4) Elections let you see what works
In an election, your success is mathematically measurable. If you make a mistake, you find out pretty quickly: polling day is an inescapable deadline. If you get something right, it’s easy to tell. All too often when I’ve been involved in other kinds of campaigns, it’s been incredibly hard to know if what we were doing was working. It is entirely possible I’ve spent years following plans that were never going to work. Of course, that doesn’t mean I was wrong to do that thing – some of the most important contributions are almost impossible to measure. But it’s sometimes nice to get speedy feedback. Even if you believe the aim of electing someone is futile, learning how to mobilise your local community around the issues you care about is helpful, surely?

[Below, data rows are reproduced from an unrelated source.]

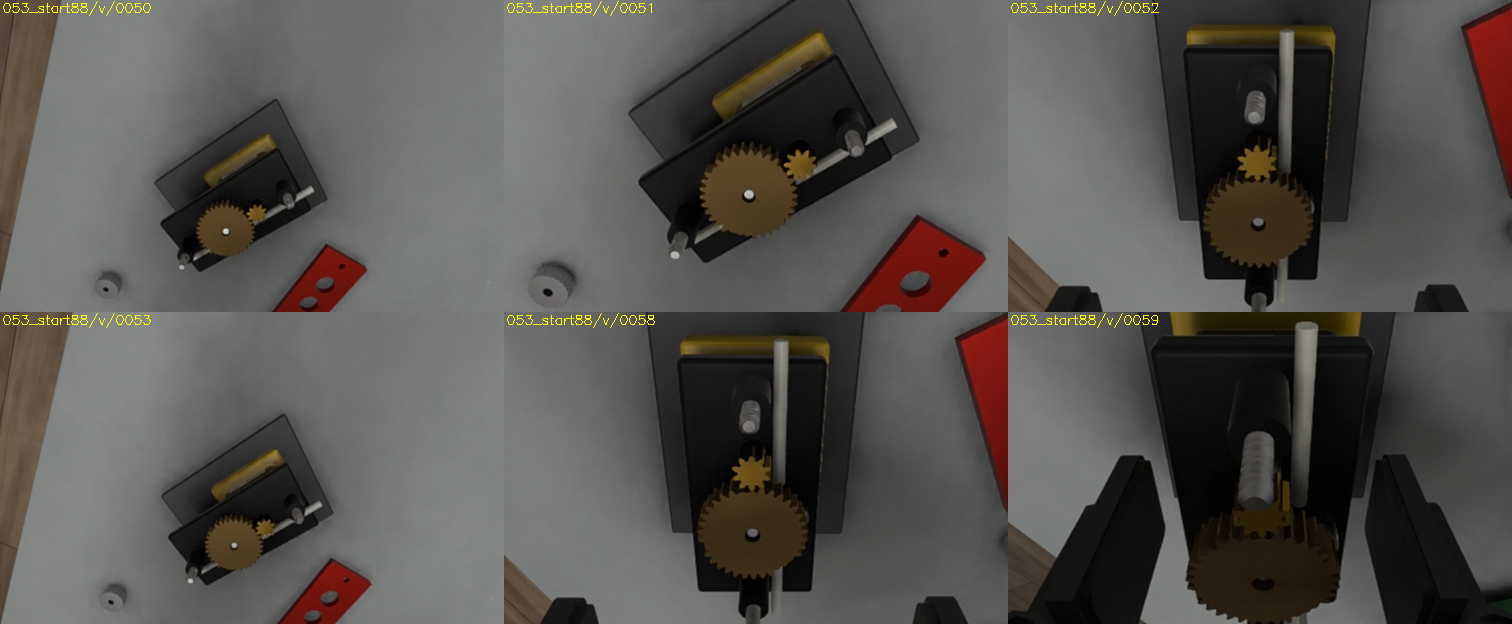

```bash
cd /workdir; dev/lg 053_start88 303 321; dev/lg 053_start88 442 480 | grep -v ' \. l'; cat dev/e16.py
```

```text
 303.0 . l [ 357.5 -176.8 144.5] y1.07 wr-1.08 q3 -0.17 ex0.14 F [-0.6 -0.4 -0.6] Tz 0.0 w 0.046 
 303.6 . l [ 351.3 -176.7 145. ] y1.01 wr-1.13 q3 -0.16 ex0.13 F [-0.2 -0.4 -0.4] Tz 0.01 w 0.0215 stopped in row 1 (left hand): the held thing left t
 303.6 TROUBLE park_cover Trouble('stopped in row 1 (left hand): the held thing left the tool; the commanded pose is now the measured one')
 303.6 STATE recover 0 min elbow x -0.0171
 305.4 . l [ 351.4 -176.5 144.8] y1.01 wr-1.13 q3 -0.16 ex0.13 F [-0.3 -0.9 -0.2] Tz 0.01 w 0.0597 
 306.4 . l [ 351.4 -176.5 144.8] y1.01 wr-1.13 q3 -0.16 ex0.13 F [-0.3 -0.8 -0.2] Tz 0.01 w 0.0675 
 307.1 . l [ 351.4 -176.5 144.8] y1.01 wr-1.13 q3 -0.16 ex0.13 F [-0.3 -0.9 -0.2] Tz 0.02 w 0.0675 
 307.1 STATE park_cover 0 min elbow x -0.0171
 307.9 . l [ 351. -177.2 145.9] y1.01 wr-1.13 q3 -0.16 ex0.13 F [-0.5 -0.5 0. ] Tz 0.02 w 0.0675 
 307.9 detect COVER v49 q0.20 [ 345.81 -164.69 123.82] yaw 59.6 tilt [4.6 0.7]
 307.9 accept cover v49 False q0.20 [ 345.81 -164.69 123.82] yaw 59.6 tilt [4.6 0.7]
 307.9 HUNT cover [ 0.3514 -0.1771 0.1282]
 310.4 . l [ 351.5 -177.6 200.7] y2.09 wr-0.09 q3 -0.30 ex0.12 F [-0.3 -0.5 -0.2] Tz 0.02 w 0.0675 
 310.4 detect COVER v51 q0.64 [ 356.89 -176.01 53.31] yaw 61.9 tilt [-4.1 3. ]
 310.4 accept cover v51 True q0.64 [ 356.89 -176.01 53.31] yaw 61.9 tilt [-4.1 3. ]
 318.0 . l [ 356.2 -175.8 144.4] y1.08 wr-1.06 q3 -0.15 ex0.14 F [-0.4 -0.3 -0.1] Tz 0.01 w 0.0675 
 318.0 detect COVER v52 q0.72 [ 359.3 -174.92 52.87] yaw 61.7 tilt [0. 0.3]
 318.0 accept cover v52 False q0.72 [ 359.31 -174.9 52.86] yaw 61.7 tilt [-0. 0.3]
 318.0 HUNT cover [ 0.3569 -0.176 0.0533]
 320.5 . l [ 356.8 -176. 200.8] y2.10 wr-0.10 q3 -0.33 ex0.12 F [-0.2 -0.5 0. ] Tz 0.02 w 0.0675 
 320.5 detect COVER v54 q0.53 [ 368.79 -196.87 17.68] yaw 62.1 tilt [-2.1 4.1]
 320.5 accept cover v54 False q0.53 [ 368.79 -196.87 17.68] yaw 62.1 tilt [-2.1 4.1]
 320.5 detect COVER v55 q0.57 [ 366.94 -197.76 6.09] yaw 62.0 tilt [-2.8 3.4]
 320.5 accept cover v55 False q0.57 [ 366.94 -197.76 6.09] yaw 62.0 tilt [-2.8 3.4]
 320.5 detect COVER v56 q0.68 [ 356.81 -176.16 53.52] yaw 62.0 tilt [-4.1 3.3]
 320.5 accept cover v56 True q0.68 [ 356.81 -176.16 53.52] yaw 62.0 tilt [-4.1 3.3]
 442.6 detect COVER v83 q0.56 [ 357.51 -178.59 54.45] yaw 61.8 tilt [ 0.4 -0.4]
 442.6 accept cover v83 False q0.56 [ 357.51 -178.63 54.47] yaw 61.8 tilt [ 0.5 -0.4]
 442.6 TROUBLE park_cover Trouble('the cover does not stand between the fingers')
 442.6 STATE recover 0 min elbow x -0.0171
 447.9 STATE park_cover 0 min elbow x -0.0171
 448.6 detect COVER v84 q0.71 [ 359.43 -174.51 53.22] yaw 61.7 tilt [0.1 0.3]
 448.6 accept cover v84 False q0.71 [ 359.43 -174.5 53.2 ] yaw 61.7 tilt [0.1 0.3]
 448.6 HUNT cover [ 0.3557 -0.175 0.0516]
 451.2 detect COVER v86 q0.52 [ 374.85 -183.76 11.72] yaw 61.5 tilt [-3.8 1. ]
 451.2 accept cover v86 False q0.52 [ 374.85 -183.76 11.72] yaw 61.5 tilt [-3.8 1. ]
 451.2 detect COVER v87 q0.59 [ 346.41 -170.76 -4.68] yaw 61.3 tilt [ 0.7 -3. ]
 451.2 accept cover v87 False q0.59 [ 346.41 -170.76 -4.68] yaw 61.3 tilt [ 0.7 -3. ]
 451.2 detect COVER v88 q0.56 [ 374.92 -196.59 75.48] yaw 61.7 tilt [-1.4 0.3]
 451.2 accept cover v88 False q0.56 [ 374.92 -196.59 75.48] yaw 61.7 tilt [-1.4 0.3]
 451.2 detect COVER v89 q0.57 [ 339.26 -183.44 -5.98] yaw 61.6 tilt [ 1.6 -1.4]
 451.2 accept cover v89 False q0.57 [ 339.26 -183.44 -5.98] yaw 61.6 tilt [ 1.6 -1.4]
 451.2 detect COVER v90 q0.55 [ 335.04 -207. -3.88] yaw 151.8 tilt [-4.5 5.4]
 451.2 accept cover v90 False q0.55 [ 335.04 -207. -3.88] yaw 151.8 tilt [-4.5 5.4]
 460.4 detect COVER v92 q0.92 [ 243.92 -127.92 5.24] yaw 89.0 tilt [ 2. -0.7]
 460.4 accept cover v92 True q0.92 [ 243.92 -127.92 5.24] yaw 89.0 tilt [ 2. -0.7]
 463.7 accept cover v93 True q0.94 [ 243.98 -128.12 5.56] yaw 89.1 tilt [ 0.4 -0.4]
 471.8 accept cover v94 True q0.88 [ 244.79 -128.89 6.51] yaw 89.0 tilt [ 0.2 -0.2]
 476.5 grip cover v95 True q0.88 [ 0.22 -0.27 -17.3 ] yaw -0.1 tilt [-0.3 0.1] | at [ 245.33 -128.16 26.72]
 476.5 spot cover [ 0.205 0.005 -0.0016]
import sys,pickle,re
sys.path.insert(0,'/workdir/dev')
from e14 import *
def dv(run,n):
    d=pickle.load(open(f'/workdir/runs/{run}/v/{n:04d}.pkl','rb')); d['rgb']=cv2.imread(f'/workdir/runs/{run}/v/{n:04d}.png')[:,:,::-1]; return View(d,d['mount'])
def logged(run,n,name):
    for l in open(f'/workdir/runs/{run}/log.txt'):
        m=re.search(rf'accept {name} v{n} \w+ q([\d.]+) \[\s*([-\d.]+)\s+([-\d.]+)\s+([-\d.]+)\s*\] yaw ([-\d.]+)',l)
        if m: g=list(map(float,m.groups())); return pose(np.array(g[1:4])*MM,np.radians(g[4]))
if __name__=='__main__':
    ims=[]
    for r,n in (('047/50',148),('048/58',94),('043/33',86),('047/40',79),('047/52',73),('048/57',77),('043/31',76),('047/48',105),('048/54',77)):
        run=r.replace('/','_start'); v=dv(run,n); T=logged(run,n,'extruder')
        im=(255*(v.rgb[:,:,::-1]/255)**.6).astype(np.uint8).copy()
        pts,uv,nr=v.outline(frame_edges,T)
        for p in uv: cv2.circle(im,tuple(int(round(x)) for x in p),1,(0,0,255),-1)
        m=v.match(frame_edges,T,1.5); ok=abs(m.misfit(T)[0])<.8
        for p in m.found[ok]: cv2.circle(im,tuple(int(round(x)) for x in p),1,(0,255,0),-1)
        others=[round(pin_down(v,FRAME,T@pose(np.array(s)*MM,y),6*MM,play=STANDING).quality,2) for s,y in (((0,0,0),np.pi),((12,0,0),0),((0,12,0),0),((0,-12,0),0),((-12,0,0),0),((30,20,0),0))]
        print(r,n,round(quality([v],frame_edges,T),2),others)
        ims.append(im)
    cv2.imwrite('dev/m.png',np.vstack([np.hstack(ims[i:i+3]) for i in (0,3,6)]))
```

5) If you win, you get a paid organiser
Local councillors go to a formal meeting a couple of times a month or so. But the rest of the time, they are basically paid to organise their community. They usually aren’t paid well enough to be full time, but having someone in your activist group with any salary to organise in your area is pretty damned useful. Without it, energy soon saps as people are dragged into busy lives and monthly rent requirements.

6) Parties encourage you to think systemically
Too much of modern activism involves talking about one issue as though it is the only and the most important one. Political parties, by their nature, end up discussing and engaging in policy on the whole range of issues. They bring together activists who are passionate and knowledgable about different things. The result is that it’s hard not to begin to think about the systems behind what you’re all campaigning on and the potential strategies for overcoming them.

Conclusions…

None of these are reasons not to do other things – I may one day write six reasons that civil disobedience is awesome, or seven reasons to join a trade union, or a treatise on why NGOs aren’t always terrible. Etc. And of course, I haven’t touched on the fact that engaging in party politics is a direct confrontation to one important form of power exercised by our rulers – that secured through elections. Nor have I mentioned that it allows us to secure the soft (shaping the debate) and hard (voting on motions) powers of elected politicians – because they are obvious. But they are, obviously, true, and crucial, too.

I should also probably say that, for some people, party politics probably isnt the right thing. We can’t all do everything.  But I think it probably would be useful for many more radicals than are currently in a party. So, go on. Think about joining one. And if you are wondering which one, well, you know where I stand.